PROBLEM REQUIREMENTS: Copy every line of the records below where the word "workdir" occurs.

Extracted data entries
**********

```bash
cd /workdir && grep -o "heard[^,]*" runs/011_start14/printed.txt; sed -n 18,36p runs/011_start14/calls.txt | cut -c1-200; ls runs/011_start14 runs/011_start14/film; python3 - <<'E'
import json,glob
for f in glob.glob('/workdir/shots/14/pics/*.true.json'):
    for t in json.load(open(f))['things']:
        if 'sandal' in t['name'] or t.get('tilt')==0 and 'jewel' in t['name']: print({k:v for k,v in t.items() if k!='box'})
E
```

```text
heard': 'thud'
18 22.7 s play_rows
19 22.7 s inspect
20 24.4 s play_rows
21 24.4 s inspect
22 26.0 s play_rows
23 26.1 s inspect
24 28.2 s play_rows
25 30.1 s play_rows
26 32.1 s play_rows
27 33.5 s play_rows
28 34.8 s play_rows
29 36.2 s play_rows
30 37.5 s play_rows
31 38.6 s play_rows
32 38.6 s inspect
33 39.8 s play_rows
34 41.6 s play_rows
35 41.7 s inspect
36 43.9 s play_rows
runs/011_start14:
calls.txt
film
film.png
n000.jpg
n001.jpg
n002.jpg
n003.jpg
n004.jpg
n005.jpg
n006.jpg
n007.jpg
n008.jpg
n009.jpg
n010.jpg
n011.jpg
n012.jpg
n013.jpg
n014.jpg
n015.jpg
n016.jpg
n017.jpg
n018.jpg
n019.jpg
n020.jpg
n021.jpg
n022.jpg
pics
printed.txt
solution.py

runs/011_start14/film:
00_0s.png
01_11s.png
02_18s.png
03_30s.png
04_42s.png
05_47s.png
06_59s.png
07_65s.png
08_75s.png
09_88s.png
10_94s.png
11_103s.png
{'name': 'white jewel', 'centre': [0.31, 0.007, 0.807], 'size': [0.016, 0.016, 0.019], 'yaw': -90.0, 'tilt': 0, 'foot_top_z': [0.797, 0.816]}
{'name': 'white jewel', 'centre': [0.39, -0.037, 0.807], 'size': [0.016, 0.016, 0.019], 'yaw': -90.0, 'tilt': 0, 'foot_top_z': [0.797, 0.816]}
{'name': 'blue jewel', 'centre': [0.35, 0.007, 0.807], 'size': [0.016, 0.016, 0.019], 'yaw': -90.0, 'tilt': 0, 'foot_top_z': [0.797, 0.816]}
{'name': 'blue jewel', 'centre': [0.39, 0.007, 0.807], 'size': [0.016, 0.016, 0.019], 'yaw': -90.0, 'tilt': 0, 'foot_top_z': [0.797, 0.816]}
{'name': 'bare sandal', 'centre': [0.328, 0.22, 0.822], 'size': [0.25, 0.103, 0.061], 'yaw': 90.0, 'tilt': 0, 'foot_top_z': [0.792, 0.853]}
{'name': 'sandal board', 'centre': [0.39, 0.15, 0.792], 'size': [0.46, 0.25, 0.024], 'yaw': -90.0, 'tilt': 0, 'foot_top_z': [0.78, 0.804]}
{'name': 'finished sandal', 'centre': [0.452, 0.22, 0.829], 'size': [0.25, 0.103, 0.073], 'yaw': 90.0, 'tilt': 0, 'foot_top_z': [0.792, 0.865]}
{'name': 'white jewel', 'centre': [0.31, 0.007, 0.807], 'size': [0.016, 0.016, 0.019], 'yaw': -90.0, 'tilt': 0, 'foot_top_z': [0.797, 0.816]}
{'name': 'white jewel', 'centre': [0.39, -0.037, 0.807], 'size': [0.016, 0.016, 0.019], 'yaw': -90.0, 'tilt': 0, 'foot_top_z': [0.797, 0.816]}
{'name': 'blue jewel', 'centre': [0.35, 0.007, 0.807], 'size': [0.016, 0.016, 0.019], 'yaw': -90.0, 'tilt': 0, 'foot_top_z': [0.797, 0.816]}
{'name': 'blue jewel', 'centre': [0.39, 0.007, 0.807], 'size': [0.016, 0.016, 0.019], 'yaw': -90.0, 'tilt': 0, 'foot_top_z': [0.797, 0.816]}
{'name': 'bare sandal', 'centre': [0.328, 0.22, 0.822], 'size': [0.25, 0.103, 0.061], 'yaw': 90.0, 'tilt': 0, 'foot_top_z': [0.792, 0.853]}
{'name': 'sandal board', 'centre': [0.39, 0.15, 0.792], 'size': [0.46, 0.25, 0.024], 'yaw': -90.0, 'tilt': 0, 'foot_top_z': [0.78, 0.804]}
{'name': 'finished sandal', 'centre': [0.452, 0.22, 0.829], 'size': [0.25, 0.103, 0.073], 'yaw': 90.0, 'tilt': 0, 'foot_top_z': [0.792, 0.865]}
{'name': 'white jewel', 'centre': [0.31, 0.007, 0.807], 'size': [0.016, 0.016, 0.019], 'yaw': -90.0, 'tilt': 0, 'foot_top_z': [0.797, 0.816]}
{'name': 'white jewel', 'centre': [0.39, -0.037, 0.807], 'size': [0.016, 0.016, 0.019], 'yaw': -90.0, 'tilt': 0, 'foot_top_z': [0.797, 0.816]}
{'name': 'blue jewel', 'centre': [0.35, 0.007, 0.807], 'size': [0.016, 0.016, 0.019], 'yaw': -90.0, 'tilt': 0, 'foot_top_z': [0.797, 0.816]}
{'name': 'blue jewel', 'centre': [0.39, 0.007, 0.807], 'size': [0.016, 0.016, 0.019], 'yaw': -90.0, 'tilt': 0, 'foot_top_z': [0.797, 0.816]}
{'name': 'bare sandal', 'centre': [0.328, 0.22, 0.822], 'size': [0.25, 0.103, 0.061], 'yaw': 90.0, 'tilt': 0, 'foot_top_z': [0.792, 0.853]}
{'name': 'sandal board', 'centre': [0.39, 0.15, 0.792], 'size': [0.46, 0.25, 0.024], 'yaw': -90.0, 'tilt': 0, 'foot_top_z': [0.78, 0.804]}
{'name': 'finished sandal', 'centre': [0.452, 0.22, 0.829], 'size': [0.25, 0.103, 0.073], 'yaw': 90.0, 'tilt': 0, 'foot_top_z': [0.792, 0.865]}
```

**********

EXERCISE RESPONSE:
cd /workdir && grep -o "heard[^,]*" runs/011_start14/printed.txt; sed -n 18,36p runs/011_start14/calls.txt | cut -c1-200; ls runs/011_start14 runs/011_start14/film; python3 - <<'E'
for f in glob.glob('/workdir/shots/14/pics/*.true.json'):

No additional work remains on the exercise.